Finding effective biomarkers is particularly crucial for CMML, the investigators said, because current treatment is slow-acting. Patients must often undergo as much as 6 months of treatment before there are signs of response.

“The slow kinetics is what gets us,” said study author Maria E. Figueroa, MD, of the University of Michigan Medical School in Ann Arbor.

“It’s not just one week or one dose to see signs of response. A good biomarker test could potentially prevent patients who are unlikely to respond from receiving prolonged, unwarranted treatments.”

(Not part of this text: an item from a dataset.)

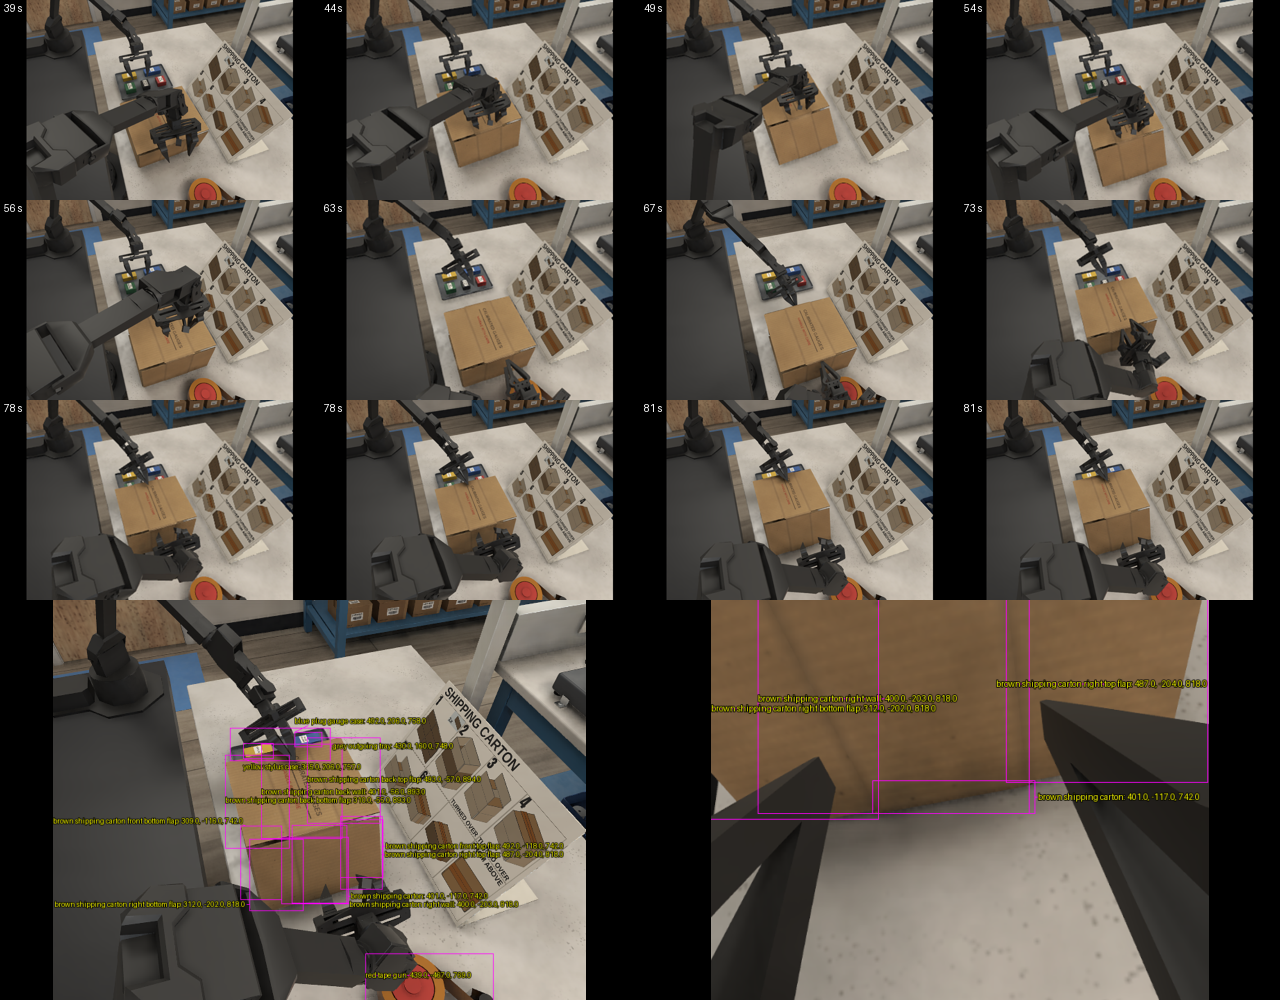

With this in mind, Dr Figueroa and her colleagues used next-generation sequencing techniques to analyze 40 CMML samples from patients treated with the DNA methyltransferase inhibitor decitabine.

The researchers found 167 differentially methylated regions of DNA at baseline that distinguished patients who responded to decitabine from those who did not. There was a methylation difference of 25% or more between responders and nonresponders.

The investigators speculated that the baseline differences in DNA methylation could be used to predict treatment response at diagnosis.

So they used the percentage of cytosine methylation at each genomic location among the 40 patients as potential predictors and applied a machine-learning approach to build an epigenetic classifier.

The investigators tested the classifier in 28 additional CMML samples and found it was 87% accurate in predicting a patient’s response to decitabine.

The researchers also investigated why nonresponders were resistant to decitabine and found that 2 proteins, CXCL4 and CXCL7, were overexpressed in nonresponders. In cells exposed to high levels of these chemokines, the effects of decitabine were blocked.

“We are pursuing this to understand why these proteins block the effect of the drug and whether we can develop a new compound that could be used along with decitabine to turn nonresponders into responders,” Dr Figueroa said.

The researchers are also working to refine and translate their findings into a viable biomarker test that could be used in the clinic.